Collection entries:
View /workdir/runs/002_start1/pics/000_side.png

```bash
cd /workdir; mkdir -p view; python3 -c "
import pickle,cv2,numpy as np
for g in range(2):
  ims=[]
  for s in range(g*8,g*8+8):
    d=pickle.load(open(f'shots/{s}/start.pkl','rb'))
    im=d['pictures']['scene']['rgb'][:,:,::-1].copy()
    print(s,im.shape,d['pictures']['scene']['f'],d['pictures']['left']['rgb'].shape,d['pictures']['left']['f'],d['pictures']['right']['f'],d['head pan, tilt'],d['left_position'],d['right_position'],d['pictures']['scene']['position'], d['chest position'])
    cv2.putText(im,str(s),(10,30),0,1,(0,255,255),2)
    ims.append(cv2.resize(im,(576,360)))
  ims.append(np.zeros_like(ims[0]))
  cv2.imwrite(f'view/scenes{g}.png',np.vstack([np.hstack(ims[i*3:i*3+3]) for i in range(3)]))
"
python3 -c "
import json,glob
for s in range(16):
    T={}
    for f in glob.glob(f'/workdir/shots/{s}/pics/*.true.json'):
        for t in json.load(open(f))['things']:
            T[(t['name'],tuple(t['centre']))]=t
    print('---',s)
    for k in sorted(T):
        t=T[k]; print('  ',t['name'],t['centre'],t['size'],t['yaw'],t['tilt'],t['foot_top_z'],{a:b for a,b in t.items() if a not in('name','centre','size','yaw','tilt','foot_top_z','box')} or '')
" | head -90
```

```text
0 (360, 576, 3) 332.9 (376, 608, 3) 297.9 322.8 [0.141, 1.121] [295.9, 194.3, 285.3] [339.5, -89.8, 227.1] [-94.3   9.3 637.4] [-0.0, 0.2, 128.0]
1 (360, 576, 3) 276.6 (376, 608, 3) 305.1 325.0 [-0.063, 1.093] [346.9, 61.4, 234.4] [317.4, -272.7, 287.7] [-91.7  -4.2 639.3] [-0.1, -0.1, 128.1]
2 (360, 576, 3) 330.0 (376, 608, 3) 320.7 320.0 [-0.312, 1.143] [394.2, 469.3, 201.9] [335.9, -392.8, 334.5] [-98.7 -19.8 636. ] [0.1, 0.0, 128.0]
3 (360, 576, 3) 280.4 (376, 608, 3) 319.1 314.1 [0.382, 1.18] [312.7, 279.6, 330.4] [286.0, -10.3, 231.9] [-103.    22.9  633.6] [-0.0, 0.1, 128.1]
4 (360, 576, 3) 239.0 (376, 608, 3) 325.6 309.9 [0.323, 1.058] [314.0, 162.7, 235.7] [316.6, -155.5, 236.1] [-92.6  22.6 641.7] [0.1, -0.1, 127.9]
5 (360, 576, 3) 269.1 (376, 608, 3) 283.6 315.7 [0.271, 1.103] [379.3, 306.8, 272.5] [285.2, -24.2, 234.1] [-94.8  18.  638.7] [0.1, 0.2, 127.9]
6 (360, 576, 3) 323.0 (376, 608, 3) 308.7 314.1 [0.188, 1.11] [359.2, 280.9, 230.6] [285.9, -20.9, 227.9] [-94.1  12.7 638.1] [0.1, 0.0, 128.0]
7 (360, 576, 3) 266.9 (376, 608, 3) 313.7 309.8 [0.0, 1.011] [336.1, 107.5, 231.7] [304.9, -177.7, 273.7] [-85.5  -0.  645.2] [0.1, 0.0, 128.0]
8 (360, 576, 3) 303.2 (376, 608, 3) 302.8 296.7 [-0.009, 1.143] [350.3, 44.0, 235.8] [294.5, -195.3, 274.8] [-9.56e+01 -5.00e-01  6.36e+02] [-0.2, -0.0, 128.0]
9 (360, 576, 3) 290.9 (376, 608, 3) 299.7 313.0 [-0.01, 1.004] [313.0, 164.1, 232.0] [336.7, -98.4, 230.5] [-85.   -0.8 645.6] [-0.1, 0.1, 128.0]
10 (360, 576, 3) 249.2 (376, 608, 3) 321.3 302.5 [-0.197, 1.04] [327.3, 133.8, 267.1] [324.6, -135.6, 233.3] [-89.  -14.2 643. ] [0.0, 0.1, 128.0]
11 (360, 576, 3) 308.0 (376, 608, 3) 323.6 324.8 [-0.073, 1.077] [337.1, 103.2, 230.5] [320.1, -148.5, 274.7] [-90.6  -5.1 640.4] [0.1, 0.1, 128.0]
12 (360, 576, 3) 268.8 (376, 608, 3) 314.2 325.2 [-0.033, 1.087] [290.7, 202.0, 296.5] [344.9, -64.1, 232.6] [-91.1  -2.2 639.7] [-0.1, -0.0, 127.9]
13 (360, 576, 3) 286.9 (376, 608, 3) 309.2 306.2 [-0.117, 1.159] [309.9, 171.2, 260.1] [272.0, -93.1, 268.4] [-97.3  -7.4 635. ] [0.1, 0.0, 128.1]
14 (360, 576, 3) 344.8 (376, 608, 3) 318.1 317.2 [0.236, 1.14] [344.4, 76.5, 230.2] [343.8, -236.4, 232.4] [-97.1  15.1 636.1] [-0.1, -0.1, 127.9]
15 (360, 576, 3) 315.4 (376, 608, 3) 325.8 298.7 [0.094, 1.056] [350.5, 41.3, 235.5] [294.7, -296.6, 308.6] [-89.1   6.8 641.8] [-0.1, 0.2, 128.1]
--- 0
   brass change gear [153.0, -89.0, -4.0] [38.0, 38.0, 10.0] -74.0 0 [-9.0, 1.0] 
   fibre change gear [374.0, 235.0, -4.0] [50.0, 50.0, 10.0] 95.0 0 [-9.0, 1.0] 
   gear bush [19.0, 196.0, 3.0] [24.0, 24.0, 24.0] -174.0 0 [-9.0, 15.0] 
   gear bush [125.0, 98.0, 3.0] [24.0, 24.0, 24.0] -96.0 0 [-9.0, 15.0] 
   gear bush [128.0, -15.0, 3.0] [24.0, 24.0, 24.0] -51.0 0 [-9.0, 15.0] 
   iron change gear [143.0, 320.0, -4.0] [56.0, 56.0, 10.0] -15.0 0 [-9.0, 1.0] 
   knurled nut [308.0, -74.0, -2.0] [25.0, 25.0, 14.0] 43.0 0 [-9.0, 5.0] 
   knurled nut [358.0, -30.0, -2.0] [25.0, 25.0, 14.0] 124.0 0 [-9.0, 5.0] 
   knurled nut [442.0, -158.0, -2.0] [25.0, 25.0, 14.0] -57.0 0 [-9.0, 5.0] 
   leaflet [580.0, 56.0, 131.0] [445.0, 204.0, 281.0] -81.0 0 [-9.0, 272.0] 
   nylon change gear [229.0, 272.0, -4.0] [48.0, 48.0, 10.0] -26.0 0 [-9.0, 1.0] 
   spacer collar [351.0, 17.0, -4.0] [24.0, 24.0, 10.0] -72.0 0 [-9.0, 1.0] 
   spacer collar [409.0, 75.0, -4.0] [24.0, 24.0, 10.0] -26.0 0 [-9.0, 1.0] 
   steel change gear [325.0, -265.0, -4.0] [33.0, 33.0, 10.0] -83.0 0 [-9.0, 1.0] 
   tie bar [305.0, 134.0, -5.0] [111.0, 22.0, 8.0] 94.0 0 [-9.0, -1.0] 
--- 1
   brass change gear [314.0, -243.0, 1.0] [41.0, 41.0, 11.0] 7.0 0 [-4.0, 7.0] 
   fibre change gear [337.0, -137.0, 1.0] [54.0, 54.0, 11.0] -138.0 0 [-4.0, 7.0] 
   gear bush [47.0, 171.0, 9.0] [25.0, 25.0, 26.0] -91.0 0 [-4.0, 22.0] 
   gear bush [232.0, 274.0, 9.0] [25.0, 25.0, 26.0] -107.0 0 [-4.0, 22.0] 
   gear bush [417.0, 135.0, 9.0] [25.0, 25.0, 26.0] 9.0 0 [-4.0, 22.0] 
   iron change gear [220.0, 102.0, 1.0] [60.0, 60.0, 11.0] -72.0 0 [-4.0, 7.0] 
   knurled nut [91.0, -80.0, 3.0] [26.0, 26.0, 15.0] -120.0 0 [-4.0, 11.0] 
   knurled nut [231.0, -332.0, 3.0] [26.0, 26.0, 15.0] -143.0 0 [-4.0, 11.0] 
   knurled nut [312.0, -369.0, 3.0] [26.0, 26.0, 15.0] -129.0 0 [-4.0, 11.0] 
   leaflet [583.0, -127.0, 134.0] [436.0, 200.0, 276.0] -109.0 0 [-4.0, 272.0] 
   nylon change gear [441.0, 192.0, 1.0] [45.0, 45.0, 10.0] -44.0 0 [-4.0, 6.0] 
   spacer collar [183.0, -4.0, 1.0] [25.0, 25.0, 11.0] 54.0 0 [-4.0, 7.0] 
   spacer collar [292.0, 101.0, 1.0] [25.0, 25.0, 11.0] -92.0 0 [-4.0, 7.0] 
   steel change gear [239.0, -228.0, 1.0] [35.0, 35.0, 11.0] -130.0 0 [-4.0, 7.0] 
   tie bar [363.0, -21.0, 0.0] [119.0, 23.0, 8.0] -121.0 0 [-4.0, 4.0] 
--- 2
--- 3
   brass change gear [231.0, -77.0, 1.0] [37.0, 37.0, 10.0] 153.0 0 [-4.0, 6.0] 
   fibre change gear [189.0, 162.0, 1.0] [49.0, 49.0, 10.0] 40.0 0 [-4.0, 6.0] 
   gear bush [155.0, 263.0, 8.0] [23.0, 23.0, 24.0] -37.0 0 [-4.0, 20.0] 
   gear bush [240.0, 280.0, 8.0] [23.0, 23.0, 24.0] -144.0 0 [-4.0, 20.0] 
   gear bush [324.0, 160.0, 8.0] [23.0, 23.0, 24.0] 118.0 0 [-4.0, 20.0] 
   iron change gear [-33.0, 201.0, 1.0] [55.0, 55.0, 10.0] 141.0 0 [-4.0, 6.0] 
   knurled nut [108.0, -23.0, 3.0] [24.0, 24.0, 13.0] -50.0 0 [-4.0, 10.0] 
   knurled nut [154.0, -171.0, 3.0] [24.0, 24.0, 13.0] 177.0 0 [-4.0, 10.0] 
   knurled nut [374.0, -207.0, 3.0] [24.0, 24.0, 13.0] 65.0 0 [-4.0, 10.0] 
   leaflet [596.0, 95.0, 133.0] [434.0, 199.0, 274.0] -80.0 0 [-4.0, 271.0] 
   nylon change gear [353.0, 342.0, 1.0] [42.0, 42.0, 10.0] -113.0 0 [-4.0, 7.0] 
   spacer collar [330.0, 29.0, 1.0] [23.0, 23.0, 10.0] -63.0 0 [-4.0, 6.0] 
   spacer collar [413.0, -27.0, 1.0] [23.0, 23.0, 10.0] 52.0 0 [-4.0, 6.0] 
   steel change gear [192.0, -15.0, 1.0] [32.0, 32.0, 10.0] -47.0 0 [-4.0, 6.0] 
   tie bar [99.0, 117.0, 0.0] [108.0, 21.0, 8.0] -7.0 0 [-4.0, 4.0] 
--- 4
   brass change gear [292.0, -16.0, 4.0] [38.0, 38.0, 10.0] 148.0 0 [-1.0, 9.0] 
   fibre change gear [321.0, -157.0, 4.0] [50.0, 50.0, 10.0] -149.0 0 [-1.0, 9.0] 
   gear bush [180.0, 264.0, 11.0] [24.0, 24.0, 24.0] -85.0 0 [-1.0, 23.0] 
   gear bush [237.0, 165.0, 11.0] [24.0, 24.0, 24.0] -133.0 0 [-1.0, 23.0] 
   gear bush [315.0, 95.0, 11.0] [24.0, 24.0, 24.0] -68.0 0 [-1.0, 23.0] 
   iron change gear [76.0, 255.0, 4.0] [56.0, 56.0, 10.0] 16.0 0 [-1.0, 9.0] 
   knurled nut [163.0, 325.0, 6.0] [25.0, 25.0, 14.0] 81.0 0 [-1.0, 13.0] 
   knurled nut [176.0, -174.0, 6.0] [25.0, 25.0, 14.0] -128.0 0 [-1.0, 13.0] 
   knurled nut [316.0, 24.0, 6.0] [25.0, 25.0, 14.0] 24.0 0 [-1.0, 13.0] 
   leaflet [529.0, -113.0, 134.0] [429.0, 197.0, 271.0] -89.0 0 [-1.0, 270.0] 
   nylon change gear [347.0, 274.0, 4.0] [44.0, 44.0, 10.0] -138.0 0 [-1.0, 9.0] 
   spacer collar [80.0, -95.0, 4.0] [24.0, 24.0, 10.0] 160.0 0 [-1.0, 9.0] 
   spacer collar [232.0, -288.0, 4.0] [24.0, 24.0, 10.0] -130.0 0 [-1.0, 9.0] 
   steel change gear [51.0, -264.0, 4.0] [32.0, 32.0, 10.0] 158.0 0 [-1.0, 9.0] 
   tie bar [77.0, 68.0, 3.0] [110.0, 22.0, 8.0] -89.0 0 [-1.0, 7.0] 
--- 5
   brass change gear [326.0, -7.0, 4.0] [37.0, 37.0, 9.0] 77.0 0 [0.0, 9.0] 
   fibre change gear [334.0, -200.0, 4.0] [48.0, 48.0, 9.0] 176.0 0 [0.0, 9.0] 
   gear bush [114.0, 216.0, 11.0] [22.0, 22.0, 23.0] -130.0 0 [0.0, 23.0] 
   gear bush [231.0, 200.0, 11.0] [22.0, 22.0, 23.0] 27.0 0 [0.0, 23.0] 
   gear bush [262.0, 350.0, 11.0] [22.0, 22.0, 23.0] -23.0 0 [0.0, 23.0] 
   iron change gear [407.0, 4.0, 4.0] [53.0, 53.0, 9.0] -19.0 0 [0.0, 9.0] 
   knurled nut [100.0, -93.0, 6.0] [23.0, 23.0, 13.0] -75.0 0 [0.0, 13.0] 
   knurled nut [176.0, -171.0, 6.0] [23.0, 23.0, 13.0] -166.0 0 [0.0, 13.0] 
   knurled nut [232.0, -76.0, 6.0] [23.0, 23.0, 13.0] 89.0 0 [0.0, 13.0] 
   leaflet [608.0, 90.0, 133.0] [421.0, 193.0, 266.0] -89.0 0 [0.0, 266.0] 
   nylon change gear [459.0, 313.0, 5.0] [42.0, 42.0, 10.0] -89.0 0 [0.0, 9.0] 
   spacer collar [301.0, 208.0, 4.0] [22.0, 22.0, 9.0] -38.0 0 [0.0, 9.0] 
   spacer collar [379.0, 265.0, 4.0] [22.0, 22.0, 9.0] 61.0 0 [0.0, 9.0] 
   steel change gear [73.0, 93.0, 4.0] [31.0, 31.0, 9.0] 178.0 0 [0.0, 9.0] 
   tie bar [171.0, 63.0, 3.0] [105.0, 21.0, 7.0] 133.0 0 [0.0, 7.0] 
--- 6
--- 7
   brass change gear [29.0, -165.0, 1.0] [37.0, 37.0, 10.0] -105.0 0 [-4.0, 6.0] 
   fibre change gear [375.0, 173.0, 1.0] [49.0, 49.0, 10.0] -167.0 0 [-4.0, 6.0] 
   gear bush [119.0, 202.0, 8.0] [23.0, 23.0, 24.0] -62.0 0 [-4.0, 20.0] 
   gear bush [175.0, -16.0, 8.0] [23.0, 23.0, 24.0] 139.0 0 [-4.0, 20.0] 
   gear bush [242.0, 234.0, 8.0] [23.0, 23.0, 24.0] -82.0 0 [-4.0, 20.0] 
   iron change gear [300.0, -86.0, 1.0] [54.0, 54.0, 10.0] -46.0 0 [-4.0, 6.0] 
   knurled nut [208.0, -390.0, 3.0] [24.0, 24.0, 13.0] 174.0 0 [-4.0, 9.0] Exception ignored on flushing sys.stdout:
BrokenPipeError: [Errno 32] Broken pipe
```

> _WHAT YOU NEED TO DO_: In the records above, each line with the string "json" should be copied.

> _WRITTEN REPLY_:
import json,glob
    for f in glob.glob(f'/workdir/shots/{s}/pics/*.true.json'):
        for t in json.load(open(f))['things']:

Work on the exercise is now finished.